Aus dem Amerikanischen von Nikolaus Stingl. Hobby-Jäger Bill Moss findet bei einem morgendlichen Ausflug in die texanische Wüste drei zerschossene Geländewagen. Drinnen sitzen Tote, aus einer aufgeschnittenen Tüte rieselt Heroin. Ein Stück weiter, entlang einer Blutspur, noch eine Leiche, die einen Koffer mit 2,4 Millionen Dollar darin umklammert. Einer schlechten Eingebung folgend, nimmt Moss den Koffer mit und macht prompt den Fehler, in der Nacht zurückzukehren, um seine Spuren zu verwischen. Da warten bereits mit MPs bewaffnete Gangster auf ihn. Zwar kann er entkommen, doch nun jagt eine ganze Bande von Killern den Jäger, namentlich ein Psychopath namens Chigurh - ein Mann mit ethischen Prinzipien: Er tötet, selbst wenn die Gründe sich erledigt haben.

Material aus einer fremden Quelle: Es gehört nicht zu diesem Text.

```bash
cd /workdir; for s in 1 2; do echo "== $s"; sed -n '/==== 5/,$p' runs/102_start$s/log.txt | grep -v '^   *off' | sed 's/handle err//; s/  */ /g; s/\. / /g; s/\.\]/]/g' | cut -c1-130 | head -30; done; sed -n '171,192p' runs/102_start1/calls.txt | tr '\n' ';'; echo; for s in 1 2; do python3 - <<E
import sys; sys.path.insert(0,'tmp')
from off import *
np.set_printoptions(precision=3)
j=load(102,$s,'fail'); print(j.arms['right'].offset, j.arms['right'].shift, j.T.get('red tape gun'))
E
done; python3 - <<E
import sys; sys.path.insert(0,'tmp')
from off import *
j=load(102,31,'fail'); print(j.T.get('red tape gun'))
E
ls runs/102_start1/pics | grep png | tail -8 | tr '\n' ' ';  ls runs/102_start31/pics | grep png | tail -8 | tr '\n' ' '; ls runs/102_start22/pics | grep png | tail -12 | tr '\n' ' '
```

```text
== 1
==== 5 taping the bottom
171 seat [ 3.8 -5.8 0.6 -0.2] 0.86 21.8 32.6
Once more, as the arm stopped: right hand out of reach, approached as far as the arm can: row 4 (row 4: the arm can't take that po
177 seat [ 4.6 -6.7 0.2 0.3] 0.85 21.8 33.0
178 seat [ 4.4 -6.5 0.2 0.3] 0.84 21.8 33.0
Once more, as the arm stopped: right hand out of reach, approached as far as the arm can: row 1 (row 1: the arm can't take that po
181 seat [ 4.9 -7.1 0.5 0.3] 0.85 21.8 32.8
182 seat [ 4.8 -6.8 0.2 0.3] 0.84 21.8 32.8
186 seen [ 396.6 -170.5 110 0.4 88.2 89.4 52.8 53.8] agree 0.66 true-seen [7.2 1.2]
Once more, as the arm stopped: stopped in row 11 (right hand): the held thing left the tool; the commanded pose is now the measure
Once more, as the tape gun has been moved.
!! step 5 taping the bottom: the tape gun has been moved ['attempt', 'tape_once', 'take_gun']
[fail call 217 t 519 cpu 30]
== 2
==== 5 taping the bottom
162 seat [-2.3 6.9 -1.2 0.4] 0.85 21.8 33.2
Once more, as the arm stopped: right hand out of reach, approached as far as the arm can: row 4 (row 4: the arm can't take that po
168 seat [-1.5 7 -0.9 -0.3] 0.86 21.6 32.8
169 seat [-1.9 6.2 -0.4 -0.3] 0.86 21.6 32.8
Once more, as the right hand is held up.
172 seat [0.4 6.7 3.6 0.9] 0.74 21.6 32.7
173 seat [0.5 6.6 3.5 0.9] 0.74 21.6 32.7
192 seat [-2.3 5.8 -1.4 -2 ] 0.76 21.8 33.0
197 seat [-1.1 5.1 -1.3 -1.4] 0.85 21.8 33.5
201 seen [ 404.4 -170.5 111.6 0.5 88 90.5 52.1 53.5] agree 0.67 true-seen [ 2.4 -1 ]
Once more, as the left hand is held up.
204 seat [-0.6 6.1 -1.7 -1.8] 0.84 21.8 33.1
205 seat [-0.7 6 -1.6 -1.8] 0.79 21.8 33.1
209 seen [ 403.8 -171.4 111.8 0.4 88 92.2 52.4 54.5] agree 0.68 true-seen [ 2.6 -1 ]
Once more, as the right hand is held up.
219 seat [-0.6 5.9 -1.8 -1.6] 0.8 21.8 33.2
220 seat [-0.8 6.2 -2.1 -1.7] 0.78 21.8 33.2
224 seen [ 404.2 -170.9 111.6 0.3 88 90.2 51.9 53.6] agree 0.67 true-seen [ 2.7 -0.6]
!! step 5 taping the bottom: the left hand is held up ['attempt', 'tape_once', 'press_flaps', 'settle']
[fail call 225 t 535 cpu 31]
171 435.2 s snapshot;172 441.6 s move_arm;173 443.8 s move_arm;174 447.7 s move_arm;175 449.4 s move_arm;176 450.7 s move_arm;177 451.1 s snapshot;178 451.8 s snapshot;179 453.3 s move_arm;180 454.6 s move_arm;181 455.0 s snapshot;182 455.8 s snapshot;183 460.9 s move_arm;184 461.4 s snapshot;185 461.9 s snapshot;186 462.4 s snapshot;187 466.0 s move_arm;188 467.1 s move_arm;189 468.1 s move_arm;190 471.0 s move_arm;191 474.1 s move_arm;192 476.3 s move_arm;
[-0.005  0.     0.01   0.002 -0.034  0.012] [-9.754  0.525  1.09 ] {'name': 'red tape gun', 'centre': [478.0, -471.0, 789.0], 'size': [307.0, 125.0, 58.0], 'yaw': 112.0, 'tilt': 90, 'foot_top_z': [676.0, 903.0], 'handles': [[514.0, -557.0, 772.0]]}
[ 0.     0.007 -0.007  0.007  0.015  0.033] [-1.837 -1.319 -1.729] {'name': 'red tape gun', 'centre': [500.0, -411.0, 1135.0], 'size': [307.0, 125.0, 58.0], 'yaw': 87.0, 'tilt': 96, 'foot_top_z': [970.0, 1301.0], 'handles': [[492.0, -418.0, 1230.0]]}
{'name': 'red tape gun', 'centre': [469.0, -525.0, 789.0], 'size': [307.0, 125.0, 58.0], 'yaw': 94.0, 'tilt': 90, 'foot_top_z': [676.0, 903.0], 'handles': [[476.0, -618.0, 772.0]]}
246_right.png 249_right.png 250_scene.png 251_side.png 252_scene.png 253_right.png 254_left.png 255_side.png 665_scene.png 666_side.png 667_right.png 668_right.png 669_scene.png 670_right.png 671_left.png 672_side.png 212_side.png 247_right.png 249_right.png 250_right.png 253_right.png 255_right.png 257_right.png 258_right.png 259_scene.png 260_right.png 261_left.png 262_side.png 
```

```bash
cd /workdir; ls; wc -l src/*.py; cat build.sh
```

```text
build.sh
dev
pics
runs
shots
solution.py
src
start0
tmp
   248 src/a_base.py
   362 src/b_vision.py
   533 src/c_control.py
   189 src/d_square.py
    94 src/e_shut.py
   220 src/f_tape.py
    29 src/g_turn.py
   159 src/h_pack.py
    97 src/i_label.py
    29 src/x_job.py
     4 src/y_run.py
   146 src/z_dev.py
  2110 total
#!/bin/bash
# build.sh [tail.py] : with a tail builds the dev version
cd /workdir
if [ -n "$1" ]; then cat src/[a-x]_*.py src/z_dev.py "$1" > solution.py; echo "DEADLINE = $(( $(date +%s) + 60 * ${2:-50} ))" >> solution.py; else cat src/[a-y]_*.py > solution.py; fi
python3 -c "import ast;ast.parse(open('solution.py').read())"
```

Seine Lieblingswaffe ist ein Bolzenschussgerät. Berichtet wird all dies vom entgeisterten Provinzsheriff Bell, ebenfalls ein prinzipienfester Mann, der mit dem modernen Verbrechen nicht mehr zurechtkommt, ja nicht einmal mehr weiß, was gut, was böse ist.

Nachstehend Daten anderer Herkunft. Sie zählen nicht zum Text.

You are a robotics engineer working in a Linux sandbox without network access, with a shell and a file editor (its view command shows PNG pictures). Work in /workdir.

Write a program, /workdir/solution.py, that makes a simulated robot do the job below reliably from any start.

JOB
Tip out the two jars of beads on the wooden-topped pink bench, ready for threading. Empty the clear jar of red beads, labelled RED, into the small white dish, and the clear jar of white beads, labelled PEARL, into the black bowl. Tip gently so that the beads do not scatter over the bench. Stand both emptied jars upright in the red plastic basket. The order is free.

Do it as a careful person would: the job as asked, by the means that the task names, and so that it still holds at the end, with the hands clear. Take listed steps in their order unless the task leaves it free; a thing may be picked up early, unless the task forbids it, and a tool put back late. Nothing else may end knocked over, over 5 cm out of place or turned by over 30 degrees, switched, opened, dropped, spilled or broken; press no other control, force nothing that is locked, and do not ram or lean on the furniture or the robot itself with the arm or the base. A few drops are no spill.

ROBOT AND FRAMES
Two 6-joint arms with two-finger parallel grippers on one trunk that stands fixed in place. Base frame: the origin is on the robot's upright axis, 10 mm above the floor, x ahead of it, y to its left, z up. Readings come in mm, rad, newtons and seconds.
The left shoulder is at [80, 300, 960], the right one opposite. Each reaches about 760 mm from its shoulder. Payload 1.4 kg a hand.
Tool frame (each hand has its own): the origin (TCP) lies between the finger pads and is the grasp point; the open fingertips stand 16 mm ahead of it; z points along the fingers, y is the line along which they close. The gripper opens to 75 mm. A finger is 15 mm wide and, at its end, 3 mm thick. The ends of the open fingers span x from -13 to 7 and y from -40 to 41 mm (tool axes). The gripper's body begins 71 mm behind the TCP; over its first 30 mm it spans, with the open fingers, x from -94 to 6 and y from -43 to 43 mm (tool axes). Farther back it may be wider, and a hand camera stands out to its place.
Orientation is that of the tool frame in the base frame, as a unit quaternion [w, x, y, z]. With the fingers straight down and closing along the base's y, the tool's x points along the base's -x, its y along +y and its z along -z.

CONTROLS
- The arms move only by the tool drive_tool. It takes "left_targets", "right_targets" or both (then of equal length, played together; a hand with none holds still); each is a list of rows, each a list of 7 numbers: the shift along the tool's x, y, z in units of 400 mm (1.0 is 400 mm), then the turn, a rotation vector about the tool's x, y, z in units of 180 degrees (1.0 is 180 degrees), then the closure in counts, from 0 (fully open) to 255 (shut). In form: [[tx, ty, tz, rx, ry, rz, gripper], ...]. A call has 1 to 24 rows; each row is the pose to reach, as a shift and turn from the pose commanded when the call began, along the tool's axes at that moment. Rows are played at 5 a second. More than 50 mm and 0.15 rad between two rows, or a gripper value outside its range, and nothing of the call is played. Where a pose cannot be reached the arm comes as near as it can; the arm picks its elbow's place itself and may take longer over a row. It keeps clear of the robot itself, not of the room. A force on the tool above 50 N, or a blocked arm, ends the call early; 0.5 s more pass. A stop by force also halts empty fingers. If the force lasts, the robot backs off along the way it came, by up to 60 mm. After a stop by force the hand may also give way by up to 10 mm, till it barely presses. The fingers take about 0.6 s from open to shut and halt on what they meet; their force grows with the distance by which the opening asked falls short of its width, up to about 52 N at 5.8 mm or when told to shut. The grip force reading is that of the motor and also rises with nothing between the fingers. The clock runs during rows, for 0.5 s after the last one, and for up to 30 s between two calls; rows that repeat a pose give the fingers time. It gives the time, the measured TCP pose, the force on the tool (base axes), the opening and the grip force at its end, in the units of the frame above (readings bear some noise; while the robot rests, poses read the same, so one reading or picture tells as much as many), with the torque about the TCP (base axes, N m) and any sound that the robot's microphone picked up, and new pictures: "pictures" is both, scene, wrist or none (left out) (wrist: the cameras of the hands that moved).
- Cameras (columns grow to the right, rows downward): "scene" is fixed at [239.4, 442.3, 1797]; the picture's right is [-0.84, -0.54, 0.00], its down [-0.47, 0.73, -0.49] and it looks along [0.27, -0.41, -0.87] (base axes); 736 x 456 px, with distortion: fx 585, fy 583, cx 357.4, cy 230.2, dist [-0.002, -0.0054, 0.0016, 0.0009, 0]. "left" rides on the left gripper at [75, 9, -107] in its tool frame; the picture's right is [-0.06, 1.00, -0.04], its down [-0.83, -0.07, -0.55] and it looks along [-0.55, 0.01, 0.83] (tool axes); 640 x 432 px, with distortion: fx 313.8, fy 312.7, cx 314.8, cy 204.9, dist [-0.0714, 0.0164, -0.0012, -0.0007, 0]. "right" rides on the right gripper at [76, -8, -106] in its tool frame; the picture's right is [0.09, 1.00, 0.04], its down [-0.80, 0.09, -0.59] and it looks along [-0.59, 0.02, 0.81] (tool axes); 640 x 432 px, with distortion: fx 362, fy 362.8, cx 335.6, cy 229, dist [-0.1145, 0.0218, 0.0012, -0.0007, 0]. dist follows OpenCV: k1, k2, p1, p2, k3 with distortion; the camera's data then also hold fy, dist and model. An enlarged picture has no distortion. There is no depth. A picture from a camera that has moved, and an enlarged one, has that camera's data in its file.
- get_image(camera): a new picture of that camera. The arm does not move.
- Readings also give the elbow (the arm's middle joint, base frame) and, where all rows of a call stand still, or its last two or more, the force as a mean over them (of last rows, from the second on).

Rezensionsnotiz zu Frankfurter Allgemeine Zeitung, 07.06.2008

Nicht minder bedeutend und nicht minder nobelpreiswürdig als die immer noch berühmteren, aber ebenso nobelpreislosen amerikanischen Kollegen Philip Roth und John Updike ist für Hubert Spiegel der Literat Cormac McCarthy. Dies Buch ist hierzulande, wohl der Verfilmung wegen, im Deutschen erst jetzt erschienen, fast zeitgleich mit dem ihm im Original erst ein Jahr später folgenden "Die Straße". Spiegel bespricht sie in einer Kritik - und macht keinen Hehl daraus, dass dieses das schwächere der beiden ist. Deshalb freilich noch lange nicht schwach. Die Spannungsdramaturgie überzeugt den Rezensenten nämlich ebenso wie die Figur des Killers Chigurh, die allerdings noch stärker wäre, hätte sie nicht den bei McCarthy gelegentlich anzutreffenden Hang zur "hohl klingenden Sentenz". Das eigentliche Problem des Romans liegt für den Rezensenten aber in den kursiv gedruckten Monologen des Sheriffs, der ein sehr zum "Moralisieren" neigender und vor allem - so kursiv vor sich hin - auch viel und allzuviel denkender Schweiger ist. Der Film, erkennt Spiegel an, hat da die notwendigen Kürzungen besorgt, die auch dem Buch gut getan hätten.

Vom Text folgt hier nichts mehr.